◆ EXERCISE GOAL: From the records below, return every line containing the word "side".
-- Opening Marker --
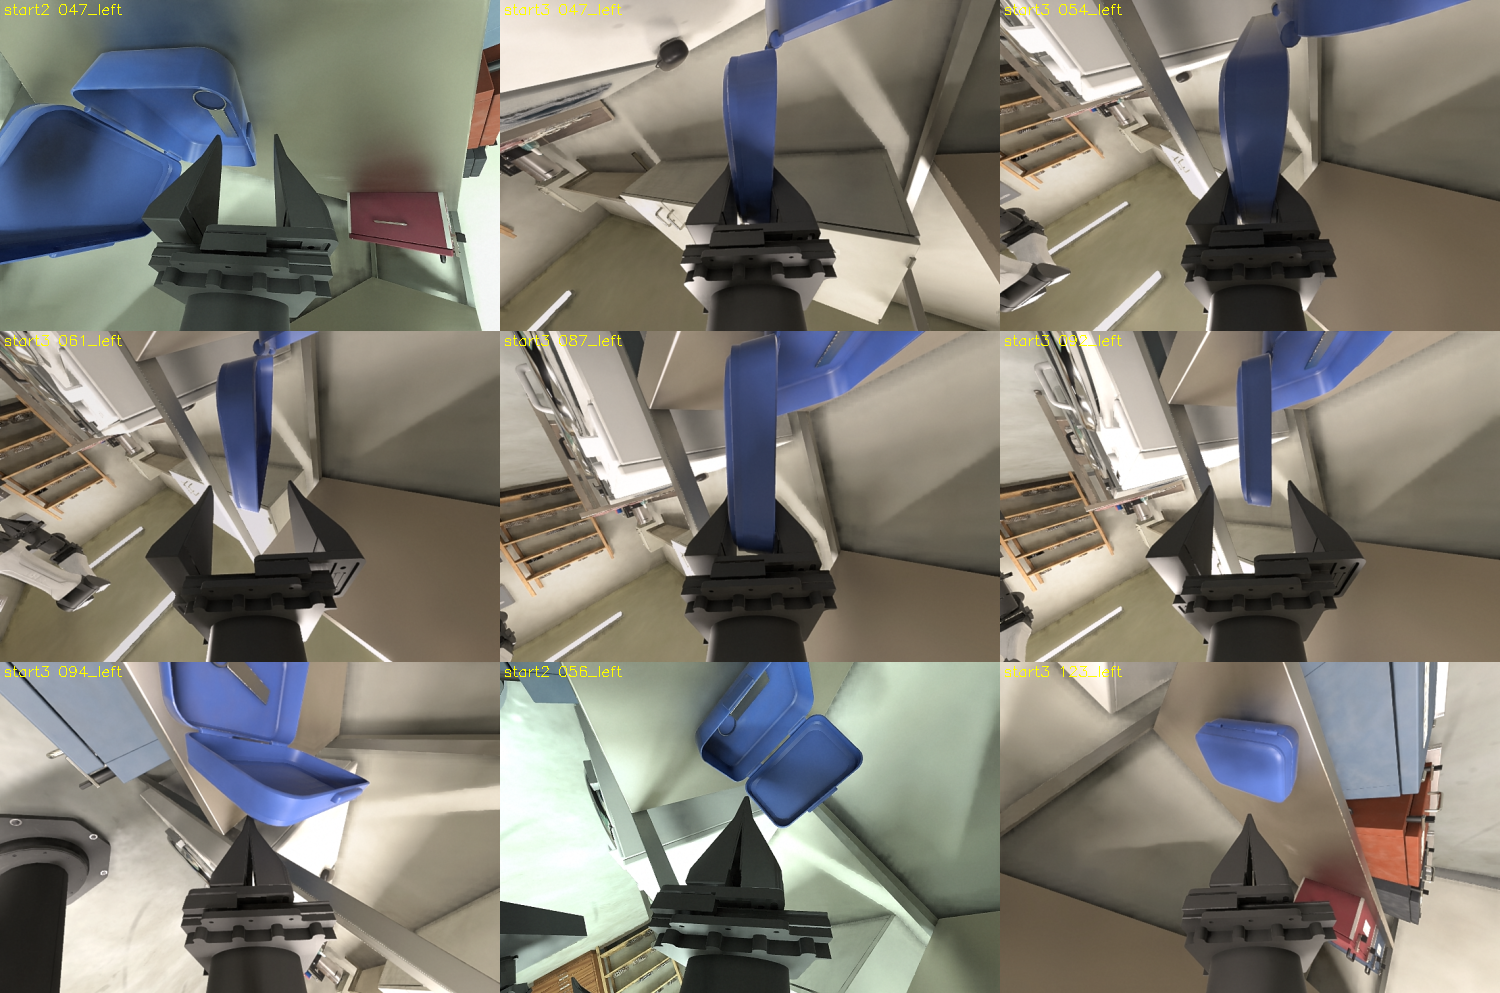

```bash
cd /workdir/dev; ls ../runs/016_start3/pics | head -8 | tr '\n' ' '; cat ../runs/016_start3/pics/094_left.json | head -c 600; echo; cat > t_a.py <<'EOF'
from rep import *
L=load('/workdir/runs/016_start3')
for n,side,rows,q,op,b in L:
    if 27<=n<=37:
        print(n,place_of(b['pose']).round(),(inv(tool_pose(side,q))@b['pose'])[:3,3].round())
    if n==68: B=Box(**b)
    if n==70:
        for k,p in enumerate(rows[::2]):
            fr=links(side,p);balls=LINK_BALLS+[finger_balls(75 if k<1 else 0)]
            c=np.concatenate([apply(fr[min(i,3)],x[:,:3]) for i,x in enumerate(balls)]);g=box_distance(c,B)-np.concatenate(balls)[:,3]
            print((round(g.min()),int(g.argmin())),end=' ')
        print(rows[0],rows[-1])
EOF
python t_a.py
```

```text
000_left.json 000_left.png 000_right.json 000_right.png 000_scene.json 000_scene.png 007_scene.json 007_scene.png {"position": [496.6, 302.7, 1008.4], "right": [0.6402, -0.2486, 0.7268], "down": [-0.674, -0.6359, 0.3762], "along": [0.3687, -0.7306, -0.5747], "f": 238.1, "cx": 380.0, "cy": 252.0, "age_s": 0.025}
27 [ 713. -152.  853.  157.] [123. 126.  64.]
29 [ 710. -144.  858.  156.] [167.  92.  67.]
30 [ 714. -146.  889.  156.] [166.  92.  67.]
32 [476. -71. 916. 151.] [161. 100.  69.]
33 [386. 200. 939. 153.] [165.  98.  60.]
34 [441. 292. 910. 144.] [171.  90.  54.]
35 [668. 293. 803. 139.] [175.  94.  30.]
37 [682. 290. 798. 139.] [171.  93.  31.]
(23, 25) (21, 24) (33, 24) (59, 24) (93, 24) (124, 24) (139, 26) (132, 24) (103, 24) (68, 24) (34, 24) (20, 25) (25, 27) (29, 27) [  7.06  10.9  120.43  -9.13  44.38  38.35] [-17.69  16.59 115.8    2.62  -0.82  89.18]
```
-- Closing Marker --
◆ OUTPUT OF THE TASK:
for n,side,rows,q,op,b in L:
        print(n,place_of(b['pose']).round(),(inv(tool_pose(side,q))@b['pose'])[:3,3].round())
            fr=links(side,p);balls=LINK_BALLS+[finger_balls(75 if k<1 else 0)]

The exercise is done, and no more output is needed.